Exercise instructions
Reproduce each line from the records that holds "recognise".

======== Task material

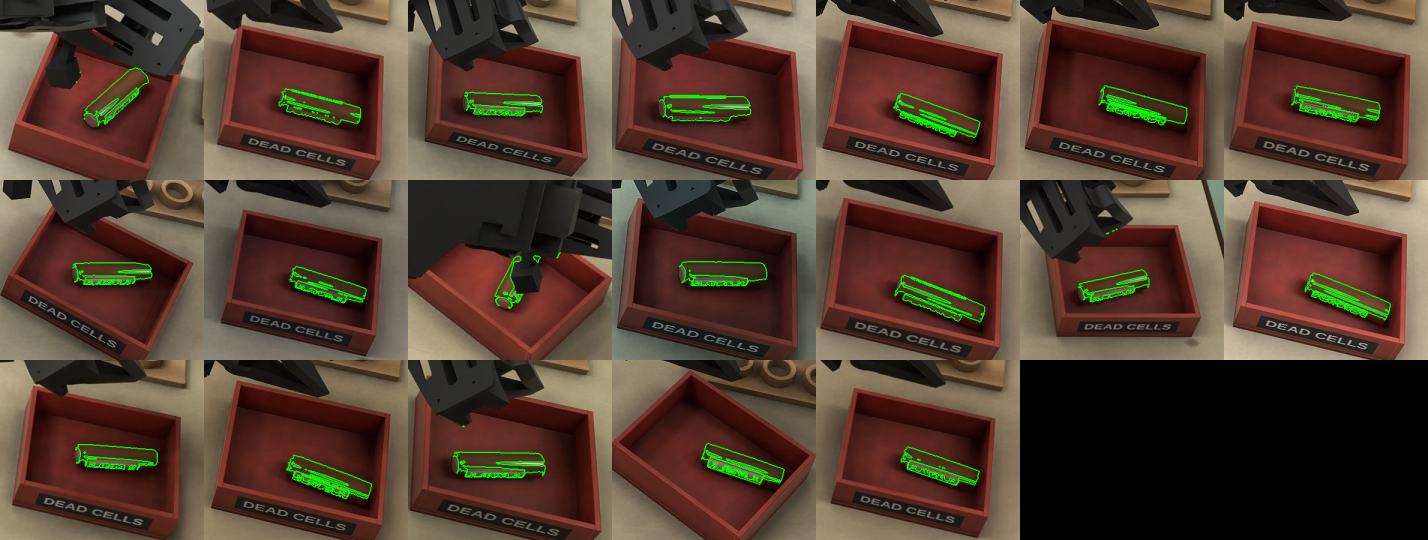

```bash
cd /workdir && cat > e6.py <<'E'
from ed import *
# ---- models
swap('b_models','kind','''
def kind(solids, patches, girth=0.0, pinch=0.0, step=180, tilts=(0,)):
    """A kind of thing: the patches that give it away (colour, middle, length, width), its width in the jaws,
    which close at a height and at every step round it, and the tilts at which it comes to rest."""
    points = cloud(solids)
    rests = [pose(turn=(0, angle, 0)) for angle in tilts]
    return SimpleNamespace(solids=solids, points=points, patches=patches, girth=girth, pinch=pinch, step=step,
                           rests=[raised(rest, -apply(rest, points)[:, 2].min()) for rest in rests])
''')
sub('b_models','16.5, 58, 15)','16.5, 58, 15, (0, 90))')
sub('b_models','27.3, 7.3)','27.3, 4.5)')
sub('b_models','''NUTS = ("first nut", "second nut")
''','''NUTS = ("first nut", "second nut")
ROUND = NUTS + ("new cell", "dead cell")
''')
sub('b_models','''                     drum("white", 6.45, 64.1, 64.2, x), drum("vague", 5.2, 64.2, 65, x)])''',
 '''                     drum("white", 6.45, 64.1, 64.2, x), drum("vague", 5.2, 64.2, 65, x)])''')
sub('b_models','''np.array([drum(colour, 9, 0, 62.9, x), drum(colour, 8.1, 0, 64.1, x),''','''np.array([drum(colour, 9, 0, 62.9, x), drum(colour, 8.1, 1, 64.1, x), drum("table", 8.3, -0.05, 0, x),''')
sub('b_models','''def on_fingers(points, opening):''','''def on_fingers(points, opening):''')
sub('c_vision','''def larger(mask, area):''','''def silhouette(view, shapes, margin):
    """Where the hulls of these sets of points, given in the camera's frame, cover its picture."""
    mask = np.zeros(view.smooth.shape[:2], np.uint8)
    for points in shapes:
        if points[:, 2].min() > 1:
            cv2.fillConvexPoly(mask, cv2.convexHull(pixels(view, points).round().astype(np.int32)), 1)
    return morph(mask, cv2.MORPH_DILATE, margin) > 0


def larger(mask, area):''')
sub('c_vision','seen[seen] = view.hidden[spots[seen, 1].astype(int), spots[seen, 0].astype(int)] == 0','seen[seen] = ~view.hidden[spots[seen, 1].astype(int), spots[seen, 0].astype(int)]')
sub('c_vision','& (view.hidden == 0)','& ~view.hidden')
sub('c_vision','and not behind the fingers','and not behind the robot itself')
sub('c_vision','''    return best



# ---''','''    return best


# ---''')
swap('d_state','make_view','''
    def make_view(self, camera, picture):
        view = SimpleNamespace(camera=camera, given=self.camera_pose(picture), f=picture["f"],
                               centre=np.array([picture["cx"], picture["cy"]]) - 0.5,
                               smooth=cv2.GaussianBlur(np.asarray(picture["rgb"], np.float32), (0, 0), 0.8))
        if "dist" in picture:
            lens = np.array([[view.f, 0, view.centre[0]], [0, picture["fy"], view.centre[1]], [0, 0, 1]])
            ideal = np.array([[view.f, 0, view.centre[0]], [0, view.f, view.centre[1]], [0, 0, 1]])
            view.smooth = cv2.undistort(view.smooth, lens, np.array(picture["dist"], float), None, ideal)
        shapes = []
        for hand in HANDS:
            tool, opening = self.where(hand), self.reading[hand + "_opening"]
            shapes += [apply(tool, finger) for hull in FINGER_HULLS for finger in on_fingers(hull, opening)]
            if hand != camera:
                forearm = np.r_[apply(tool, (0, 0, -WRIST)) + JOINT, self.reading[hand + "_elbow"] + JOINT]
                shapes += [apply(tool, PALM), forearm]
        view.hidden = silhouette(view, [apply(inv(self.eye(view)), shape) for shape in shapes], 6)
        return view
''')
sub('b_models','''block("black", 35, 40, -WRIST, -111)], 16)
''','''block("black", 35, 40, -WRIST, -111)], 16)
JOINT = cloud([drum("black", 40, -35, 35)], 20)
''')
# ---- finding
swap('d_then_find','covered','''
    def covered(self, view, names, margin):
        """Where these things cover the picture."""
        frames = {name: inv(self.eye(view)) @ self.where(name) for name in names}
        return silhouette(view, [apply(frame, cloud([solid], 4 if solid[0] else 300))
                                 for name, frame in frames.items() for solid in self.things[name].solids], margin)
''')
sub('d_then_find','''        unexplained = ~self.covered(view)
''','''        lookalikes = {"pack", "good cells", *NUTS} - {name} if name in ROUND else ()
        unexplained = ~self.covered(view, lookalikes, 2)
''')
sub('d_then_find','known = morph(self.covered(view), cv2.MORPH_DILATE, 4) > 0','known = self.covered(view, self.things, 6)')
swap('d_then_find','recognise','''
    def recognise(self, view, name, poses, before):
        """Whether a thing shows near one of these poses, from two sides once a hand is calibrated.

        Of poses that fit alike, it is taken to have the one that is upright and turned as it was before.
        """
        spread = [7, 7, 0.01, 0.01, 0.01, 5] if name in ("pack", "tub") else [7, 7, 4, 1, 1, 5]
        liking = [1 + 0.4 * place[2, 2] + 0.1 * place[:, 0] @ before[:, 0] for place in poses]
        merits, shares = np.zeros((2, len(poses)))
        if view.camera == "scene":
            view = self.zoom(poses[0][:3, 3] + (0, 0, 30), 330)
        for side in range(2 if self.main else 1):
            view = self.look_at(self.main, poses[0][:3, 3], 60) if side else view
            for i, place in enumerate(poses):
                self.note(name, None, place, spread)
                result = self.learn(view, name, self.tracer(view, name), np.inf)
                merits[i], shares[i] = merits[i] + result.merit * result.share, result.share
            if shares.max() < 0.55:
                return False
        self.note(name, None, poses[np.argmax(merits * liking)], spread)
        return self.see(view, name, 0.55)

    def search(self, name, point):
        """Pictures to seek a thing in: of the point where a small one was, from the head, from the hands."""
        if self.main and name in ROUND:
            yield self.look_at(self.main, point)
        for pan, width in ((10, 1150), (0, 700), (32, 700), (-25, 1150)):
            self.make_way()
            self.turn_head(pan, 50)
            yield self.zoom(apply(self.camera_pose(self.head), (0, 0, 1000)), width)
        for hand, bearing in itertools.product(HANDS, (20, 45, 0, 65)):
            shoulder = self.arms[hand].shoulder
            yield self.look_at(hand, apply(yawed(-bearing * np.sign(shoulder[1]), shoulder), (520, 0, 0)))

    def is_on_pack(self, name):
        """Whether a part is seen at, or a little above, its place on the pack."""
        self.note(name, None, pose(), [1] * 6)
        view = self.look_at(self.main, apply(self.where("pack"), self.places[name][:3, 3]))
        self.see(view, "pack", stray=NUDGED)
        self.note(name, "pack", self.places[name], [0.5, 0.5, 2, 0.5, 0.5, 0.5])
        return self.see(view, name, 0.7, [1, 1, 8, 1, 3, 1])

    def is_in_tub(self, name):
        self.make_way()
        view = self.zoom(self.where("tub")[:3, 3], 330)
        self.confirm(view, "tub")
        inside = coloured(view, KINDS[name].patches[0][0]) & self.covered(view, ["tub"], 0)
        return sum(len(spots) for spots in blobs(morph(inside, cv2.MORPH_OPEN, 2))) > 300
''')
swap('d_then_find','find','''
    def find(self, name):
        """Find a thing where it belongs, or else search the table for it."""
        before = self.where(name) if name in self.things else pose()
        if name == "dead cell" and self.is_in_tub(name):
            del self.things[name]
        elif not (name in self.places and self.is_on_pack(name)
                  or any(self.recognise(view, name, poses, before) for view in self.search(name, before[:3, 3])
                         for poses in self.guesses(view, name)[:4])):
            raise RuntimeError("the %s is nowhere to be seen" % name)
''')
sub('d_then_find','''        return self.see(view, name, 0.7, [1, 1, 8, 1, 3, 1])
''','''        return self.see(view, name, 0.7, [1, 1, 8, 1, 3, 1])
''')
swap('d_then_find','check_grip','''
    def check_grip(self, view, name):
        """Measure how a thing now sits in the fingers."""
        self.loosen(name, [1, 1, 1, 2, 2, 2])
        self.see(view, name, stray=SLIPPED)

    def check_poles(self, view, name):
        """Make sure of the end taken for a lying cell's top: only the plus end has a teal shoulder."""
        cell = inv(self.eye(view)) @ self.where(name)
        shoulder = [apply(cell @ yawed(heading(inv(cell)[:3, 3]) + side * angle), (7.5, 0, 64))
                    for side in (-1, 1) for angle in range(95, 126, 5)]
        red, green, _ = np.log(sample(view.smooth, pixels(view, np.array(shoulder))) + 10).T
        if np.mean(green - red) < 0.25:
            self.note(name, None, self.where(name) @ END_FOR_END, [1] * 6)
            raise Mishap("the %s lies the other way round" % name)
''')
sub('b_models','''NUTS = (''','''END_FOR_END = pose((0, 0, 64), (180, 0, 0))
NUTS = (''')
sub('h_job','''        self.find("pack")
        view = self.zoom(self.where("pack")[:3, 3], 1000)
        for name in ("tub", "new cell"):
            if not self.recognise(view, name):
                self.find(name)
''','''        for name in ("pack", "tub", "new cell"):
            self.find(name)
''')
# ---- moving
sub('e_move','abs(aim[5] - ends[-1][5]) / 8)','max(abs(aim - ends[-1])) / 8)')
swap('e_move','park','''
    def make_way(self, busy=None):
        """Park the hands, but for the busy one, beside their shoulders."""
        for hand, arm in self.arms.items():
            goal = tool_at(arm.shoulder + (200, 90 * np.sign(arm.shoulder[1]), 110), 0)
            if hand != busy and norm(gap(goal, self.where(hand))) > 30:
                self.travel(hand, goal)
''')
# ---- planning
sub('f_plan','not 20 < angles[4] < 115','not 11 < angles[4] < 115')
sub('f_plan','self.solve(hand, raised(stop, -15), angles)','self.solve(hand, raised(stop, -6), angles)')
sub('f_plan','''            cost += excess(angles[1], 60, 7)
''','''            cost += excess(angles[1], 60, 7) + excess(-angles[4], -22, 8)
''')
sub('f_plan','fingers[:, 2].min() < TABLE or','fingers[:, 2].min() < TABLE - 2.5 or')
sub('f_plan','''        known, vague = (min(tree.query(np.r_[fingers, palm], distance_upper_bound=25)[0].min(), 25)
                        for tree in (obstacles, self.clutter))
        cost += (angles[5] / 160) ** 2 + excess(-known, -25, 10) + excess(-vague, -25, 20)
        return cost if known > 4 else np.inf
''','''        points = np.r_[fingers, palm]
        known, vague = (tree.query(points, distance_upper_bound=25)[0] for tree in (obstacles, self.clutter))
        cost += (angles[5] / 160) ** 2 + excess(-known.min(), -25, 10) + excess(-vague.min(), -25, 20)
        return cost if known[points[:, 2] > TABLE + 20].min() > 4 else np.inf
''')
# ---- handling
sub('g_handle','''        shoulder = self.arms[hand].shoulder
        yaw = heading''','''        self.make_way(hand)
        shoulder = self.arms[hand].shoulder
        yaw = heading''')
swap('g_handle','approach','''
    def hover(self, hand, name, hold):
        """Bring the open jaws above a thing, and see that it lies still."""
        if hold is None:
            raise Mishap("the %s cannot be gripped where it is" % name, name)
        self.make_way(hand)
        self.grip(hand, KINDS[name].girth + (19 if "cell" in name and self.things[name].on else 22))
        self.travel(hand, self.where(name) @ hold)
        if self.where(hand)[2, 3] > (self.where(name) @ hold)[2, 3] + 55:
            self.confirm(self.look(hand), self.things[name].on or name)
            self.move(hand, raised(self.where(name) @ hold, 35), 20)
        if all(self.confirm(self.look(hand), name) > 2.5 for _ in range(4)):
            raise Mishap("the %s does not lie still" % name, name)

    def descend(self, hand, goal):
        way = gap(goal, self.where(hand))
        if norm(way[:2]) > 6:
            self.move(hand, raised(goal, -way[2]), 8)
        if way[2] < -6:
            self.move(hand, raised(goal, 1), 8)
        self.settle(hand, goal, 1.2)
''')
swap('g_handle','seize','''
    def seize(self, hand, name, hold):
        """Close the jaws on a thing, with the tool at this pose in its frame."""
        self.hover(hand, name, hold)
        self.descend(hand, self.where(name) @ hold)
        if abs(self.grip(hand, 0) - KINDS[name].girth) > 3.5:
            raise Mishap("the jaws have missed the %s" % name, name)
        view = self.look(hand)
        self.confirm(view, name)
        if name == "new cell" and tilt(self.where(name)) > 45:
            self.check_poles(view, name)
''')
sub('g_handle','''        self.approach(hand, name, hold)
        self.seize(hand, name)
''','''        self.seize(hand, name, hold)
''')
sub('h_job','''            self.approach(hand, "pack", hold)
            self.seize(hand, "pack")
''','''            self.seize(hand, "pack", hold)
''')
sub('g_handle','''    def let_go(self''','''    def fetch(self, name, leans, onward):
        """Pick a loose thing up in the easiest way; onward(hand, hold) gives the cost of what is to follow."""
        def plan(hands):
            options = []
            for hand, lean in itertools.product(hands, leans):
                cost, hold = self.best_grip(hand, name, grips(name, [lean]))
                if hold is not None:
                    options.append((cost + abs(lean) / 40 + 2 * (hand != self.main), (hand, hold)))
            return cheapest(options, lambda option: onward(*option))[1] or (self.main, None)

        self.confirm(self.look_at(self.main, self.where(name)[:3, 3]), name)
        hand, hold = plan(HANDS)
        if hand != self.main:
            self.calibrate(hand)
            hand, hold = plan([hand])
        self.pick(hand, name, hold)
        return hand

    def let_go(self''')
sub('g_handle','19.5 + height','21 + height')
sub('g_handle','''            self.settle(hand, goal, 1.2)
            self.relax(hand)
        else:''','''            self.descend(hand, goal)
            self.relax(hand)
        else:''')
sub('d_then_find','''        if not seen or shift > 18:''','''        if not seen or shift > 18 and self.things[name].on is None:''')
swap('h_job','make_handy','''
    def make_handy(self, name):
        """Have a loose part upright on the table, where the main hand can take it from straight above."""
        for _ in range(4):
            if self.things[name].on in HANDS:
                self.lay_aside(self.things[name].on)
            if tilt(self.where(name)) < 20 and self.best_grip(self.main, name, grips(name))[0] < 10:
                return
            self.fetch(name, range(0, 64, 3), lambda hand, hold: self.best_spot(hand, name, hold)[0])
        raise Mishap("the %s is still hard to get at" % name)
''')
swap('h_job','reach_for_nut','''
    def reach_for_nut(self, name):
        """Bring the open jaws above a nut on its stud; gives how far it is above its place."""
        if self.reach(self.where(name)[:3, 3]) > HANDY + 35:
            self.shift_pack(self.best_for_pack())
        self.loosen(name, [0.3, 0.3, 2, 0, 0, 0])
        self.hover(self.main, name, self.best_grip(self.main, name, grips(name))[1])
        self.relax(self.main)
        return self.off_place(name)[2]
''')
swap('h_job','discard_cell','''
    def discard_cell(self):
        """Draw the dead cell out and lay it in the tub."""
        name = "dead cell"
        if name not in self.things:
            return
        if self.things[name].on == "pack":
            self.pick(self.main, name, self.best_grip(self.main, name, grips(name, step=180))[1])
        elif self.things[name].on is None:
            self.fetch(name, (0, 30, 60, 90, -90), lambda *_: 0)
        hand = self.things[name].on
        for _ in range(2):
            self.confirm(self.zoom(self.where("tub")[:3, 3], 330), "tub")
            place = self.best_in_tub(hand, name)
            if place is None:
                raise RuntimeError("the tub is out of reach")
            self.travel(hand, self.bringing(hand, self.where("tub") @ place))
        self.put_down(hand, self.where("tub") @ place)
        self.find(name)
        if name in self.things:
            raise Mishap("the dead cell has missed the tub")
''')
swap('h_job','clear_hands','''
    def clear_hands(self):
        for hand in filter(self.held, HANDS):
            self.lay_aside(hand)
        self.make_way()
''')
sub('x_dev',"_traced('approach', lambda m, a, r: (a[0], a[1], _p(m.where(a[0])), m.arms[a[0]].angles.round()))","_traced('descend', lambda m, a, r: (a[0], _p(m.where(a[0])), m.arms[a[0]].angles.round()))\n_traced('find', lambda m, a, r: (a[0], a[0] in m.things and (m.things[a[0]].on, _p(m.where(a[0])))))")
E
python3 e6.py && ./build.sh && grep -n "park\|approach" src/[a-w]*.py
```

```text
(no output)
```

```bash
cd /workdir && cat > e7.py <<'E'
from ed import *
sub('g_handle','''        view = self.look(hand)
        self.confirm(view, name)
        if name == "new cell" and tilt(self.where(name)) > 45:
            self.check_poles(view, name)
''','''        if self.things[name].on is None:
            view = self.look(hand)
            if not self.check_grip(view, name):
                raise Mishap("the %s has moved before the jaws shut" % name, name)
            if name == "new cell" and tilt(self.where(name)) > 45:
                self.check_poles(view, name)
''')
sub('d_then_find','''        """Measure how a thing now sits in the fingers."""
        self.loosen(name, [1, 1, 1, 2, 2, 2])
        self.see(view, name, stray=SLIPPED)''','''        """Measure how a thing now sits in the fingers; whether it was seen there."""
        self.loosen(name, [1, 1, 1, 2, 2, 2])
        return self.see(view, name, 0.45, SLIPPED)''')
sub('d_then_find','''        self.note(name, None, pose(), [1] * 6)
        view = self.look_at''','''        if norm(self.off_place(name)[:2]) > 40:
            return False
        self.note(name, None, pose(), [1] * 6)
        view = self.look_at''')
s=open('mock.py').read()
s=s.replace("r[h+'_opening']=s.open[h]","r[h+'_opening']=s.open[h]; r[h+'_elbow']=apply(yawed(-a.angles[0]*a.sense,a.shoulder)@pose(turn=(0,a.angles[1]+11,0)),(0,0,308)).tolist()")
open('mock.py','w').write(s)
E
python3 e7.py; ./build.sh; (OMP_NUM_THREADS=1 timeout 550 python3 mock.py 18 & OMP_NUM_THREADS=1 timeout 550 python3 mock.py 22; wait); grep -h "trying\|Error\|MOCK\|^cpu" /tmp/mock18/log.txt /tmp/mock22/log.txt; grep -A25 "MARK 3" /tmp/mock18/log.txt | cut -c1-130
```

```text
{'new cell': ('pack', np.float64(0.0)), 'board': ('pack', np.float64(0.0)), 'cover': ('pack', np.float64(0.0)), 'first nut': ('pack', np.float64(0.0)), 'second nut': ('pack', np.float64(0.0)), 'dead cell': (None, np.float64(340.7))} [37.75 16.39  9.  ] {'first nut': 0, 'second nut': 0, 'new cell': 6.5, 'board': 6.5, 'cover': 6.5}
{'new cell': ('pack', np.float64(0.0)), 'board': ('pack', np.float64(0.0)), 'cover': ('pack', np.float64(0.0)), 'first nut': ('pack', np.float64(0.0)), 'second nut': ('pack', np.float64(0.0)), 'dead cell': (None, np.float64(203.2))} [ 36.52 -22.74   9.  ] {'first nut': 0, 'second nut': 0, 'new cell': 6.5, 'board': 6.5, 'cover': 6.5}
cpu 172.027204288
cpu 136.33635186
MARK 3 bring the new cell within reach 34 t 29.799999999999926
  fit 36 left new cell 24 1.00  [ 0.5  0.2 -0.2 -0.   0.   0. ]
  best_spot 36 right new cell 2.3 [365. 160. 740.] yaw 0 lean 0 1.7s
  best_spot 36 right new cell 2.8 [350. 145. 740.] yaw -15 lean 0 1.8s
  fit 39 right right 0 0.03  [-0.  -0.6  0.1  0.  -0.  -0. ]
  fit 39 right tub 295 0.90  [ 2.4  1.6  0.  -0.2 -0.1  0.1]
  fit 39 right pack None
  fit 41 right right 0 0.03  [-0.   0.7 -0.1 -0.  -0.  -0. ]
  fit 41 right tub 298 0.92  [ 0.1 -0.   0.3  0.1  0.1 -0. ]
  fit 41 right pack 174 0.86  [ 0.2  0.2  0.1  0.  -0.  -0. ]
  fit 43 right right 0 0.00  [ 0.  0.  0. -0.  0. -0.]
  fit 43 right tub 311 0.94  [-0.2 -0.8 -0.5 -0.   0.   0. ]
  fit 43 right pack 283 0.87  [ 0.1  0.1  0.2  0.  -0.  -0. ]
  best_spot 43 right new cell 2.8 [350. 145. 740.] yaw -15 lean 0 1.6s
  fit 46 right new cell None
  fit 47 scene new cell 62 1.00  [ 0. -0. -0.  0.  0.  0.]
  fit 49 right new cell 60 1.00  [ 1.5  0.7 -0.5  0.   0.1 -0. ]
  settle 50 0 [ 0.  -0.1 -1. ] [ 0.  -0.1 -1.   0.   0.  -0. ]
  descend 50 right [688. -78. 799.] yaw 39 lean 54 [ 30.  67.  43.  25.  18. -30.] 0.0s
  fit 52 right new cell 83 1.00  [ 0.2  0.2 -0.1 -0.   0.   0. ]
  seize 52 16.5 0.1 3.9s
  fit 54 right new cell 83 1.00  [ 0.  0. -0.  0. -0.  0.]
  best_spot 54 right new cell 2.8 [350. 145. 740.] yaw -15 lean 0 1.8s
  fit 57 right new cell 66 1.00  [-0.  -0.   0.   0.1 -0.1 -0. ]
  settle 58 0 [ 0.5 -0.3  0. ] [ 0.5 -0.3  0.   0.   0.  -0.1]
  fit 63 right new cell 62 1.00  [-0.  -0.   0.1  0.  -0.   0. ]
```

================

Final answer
swap('d_then_find','recognise','''
    def recognise(self, view, name, poses, before):
                  or any(self.recognise(view, name, poses, before) for view in self.search(name, before[:3, 3])
            if not self.recognise(view, name):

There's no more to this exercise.